Le corps de cavalerie reçoit l’ordre d’entamer la poursuite et de porter ses gros par la droite sur la Morlagne, vers Deinvillers, avec mission de rafler le pays dans la direction générale de Gerbéviller, Fraimbois, Lunéville, Vallois, Saint-Clément, Einville et de tomber dans le flanc Sud des colonnes ennemies en retraite. Malheureusement, les chevaux, fatigués par deux jours de combat, ne rendent plus, et les Allemands sont trop fortement installés sur la rive droite de la Mortagne ; de ce côté aussi, la poursuite est vite interrompue. Toutefois, le front du 8e corps se dégage, et les troupes françaises voient les forces allemandes se replier partout devant elles.


L’après-midi (du 15), écrit le capitaine Rimhault, je suis retourné à Châtel-sur-Moselle. Vers 4 heures, j’attends sur le pont le résultat du combat, car je sais que mon régiment (le 95e, de la 16e division) a donné. Non loin de nous, le canon gronde ; toutefois, à mesure que le temps passe, il semble s’éloigner, ce qui est bon signe.

Les gens du pays sont dehors, dans un état d’agitation impossible à décrire. La plupart ont fait leurs malles ; certains même, craignant l’invasion, commencent à partir. Des chariots d’émigrés passent sans discontinuer, tous les mêmes, lamentables. Vers 5 heures, les premiers blessés arrivent, étendus sur des voitures de fortune ou au fond de grands camions automobiles ; ils sont poussiéreux, les yeux hagards, ternes ou mi-clos. Sur le pont qui relie Châtel à Nomeny, c’est un encombrement indescriptible.

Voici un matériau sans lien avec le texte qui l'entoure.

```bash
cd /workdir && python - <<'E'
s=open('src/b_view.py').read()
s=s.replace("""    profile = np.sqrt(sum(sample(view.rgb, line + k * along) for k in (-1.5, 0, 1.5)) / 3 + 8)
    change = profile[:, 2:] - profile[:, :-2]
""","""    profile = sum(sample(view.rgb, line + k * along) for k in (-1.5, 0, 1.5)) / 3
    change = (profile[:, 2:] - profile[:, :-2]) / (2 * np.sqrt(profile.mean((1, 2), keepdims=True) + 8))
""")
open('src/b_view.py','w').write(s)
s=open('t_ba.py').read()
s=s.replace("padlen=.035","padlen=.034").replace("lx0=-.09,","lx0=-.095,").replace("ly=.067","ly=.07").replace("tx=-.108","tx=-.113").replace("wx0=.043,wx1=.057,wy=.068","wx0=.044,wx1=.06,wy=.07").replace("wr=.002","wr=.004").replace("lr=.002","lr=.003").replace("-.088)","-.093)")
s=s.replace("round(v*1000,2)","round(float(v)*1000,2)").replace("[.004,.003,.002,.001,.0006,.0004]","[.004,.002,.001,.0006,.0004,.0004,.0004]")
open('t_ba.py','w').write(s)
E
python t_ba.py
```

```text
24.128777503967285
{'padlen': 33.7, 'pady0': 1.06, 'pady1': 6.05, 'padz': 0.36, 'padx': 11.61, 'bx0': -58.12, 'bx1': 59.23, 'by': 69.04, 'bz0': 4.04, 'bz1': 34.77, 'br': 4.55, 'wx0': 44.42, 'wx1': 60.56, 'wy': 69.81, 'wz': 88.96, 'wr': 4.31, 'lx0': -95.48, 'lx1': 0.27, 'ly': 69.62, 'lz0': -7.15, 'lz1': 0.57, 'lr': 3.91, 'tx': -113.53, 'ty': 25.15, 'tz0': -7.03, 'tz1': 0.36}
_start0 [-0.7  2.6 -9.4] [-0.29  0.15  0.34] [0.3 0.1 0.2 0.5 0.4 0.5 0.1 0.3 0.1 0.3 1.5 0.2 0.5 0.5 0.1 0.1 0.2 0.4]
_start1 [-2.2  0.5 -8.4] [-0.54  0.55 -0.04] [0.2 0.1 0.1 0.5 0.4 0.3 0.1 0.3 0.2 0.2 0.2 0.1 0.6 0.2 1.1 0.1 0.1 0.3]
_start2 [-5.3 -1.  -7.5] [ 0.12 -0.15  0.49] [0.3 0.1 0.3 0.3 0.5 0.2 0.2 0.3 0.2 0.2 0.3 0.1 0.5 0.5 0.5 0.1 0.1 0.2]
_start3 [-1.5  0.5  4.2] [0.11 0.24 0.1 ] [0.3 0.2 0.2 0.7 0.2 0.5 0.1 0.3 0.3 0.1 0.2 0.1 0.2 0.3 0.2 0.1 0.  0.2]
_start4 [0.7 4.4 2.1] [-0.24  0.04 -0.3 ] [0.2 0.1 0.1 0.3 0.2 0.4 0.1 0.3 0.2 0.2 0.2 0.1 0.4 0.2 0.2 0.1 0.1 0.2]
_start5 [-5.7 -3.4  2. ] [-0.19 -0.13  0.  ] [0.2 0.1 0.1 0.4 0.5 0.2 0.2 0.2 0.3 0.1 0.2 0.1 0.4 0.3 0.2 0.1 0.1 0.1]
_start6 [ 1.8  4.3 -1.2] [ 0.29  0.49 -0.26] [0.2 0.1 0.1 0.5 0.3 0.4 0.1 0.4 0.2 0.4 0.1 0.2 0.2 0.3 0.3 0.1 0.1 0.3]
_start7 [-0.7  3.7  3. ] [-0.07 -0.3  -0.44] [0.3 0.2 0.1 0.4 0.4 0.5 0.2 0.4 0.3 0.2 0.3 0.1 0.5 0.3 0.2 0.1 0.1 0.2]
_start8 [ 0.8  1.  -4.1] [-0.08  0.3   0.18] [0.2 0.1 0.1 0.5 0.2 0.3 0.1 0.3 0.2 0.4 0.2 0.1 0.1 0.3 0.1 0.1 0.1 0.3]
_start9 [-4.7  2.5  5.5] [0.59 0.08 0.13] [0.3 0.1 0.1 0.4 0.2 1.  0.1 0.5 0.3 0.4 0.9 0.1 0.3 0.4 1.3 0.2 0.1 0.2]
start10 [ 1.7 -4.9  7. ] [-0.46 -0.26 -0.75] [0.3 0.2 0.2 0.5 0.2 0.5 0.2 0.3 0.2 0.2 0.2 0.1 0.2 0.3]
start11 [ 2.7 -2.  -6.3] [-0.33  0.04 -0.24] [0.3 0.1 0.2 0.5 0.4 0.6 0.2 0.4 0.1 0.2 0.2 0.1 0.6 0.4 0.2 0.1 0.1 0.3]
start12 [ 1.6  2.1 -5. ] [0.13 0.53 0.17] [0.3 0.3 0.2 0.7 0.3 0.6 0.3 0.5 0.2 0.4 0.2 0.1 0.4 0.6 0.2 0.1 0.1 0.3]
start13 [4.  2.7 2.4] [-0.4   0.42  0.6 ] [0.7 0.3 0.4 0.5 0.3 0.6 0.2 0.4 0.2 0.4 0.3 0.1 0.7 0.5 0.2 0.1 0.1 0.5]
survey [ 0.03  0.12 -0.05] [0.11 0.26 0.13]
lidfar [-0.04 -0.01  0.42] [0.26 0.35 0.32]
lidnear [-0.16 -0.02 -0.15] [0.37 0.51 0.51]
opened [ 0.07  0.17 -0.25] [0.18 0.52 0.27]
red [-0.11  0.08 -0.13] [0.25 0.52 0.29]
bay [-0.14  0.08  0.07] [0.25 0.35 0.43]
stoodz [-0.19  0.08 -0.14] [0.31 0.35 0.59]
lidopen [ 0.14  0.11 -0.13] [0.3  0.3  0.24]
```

Je cherche sur les cols le numéro de mon régiment ; enfin je le trouve. C’est un brave petit soldat, tout rouge de fièvre, qui a eu la gorge traversée par une balle.

— Oh ! j’espère bientôt revenir, fait-il.

Les gens qui l’ont entendu lancent une exclamation d’admiration. Je lui demande : « Où avez-vous combattu ? » Il me répond : « A Mattexey… C’était effrayant, mais allez, on s’est bien battu ! » (Mon petit soldat a dit la vérité : A Mattexey, ils se sont bien battus. J’ai eu ce soir plus de détails. La manœuvre du début, pour prendre le village, a été particulièrement brillante, ordonnée, habile, impétueuse. La fin en a peut-être été moins heureuse. Le porte-drapeau du régiment a été magnifique, et, s’il a reçu une terrible blessure, du moins, par un beau geste, il a pu — avant d’être fait prisonnier lui-même — sauver son étendard). À ce moment, sort d’une maison voisine, où siège l’état-major du 8e corps, un officier qui, tout heureux, porte un papier à la main. Je m’approche de lui : « Eh bien ? — Ça va très bien… Voyez plutôt cette dépêche. L’ennemi est refoulé au-delà de la Mortagne. C’est fini, ils n’auront pas la Moselle[1].

  1. Capitaine Rimbault, Journal de campagne, p. 80.